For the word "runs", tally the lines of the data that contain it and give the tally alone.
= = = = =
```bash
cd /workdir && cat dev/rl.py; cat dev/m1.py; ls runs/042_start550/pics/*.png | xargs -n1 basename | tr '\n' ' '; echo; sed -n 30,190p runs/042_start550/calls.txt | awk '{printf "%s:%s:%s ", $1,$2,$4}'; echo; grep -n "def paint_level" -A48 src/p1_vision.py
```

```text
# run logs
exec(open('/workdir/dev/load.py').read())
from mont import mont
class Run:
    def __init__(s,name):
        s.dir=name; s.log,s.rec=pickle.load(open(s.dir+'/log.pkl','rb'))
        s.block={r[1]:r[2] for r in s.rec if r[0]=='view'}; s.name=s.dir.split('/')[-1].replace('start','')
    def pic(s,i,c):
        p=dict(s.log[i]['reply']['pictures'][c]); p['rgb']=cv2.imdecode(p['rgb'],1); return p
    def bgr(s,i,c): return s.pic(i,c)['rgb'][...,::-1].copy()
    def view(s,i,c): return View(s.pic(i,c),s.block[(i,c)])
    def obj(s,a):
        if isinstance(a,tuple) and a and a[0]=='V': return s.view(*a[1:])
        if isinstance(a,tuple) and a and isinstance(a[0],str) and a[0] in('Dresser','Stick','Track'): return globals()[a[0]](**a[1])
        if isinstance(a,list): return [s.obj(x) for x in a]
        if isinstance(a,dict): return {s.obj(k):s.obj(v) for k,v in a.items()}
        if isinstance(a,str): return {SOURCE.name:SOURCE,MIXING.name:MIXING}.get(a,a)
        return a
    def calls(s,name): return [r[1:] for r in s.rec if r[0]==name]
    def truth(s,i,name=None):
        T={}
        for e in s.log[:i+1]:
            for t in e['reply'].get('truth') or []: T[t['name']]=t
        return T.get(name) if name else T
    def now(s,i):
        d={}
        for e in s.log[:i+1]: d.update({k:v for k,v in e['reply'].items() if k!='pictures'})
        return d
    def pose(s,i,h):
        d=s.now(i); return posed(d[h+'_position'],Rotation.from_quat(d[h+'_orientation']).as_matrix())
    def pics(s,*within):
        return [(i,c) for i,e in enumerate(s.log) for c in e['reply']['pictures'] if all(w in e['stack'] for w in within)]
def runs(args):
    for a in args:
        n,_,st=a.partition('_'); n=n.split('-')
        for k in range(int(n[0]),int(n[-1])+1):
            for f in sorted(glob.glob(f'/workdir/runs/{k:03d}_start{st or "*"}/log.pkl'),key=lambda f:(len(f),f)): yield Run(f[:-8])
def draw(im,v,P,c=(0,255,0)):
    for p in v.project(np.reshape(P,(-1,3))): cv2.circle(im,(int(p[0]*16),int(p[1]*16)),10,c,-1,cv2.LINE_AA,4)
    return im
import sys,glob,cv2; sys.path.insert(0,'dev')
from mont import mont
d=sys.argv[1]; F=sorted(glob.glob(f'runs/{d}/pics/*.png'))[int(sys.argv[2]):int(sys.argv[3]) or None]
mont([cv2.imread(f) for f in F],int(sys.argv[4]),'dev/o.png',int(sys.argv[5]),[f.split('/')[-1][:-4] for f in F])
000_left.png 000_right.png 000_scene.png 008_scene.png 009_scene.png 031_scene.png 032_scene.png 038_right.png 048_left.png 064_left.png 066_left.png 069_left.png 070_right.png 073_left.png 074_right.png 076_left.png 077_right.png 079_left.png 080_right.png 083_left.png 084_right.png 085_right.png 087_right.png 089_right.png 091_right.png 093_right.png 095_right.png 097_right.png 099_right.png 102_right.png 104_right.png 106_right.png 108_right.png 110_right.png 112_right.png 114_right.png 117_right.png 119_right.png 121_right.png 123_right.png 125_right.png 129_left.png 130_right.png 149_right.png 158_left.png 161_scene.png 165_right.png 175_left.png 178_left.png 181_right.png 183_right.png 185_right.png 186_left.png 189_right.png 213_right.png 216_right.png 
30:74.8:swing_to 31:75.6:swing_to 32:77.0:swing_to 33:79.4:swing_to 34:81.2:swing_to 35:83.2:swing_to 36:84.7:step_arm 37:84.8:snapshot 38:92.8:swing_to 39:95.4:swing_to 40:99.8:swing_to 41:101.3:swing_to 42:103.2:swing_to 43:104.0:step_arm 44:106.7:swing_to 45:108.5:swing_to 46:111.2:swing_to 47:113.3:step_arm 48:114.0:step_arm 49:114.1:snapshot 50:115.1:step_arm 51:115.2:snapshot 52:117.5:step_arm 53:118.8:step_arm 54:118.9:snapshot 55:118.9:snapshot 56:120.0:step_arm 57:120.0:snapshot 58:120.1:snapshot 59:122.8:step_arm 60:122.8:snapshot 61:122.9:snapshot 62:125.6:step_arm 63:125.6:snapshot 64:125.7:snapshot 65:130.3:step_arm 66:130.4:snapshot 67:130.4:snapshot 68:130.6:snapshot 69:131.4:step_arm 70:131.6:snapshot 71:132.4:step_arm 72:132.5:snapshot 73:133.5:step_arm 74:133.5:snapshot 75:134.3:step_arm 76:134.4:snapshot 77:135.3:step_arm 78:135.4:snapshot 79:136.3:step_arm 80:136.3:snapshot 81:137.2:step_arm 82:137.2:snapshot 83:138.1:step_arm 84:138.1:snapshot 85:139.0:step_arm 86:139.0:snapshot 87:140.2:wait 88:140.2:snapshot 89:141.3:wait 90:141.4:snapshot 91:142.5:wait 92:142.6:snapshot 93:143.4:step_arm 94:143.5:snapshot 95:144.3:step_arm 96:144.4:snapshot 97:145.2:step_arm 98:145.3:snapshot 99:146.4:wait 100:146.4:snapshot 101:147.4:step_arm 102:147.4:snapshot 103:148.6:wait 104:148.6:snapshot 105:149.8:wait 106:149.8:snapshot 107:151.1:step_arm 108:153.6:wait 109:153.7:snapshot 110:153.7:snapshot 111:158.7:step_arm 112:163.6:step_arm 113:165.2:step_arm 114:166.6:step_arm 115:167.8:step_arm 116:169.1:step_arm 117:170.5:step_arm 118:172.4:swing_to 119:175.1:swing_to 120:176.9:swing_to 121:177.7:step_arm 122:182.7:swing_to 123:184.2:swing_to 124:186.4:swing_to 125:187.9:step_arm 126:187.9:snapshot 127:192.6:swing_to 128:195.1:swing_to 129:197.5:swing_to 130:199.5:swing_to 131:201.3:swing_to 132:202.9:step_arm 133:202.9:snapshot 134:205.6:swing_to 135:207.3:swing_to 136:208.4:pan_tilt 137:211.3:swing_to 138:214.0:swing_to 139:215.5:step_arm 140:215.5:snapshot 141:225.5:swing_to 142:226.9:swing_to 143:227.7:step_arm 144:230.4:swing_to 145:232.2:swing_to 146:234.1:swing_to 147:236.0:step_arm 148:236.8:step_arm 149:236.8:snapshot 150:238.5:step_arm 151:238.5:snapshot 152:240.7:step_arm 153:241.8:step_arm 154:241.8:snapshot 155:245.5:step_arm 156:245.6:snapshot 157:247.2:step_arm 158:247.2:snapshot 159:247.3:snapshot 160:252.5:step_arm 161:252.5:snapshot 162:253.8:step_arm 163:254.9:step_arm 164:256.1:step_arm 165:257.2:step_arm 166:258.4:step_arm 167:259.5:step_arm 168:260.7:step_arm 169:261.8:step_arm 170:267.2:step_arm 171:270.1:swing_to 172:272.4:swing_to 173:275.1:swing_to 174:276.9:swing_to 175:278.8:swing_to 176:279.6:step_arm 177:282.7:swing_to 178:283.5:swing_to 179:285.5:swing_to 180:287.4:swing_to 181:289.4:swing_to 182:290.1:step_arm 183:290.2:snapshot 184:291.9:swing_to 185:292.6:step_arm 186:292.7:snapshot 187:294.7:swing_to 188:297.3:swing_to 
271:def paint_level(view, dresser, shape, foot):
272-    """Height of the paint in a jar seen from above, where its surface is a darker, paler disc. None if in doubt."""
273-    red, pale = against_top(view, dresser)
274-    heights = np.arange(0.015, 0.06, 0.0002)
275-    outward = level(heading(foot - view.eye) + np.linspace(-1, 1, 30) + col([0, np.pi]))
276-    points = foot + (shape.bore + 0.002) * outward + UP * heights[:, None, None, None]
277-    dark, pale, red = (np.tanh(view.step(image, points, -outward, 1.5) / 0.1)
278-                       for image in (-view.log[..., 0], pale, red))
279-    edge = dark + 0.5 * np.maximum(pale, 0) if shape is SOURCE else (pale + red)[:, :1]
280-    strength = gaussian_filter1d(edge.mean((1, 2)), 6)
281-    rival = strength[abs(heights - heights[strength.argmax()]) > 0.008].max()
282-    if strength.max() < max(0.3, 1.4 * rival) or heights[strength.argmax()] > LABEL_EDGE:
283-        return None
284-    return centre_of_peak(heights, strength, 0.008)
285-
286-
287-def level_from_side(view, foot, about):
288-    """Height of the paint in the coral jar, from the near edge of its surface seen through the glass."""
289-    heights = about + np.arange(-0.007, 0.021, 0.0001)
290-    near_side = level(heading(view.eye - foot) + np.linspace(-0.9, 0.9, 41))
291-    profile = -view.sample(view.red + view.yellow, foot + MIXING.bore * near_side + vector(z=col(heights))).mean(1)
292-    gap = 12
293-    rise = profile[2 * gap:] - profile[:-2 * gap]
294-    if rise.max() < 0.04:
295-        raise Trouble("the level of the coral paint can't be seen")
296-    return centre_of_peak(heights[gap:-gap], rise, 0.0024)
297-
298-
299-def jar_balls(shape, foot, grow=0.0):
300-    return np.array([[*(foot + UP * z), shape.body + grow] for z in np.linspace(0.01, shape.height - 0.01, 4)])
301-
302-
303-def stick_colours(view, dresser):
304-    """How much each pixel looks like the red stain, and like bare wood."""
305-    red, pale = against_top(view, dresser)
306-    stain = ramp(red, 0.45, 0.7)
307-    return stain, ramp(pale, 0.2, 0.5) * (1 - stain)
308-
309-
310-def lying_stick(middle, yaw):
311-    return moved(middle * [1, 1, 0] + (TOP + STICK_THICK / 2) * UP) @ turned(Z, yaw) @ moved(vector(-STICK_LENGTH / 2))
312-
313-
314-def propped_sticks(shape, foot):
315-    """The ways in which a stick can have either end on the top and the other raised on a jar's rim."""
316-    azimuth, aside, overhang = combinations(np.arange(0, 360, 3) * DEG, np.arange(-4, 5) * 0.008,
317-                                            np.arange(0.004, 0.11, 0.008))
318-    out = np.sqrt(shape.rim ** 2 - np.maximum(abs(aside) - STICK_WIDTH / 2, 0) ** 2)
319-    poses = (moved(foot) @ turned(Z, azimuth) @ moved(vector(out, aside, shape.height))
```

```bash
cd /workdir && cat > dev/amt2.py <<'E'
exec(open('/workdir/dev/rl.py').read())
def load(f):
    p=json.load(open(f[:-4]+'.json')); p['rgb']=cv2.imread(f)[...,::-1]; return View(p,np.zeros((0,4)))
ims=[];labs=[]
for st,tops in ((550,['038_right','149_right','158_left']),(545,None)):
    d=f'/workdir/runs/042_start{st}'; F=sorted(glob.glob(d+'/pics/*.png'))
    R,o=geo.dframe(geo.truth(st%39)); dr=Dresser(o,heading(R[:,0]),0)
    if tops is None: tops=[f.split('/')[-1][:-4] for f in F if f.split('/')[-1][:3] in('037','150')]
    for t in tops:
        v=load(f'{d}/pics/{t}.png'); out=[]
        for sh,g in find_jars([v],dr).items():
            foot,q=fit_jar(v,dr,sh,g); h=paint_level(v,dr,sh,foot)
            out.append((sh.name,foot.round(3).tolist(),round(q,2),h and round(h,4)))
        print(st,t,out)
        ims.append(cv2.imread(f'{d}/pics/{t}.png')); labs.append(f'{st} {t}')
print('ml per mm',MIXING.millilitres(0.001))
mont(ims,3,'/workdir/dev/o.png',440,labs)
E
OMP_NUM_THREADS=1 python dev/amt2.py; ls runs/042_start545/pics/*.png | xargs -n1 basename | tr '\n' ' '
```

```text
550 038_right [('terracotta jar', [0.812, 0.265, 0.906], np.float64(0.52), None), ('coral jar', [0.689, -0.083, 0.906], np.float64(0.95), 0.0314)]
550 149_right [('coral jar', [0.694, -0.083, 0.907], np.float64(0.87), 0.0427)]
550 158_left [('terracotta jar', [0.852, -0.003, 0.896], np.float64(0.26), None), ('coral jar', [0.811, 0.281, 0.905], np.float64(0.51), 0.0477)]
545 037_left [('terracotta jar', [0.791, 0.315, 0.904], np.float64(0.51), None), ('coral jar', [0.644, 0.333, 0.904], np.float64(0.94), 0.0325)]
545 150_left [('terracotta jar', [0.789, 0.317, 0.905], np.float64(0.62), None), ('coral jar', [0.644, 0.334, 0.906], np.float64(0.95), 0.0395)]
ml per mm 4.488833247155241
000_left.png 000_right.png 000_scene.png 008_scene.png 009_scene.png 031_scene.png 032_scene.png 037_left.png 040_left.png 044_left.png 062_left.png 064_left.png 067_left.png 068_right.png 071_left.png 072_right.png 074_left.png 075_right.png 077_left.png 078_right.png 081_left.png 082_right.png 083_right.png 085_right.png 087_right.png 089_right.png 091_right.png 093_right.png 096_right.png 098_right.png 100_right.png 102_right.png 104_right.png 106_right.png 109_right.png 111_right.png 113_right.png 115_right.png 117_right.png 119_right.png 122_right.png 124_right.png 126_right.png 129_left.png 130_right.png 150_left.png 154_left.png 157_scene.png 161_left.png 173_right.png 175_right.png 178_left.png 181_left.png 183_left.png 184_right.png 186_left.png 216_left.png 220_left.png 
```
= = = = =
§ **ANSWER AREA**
6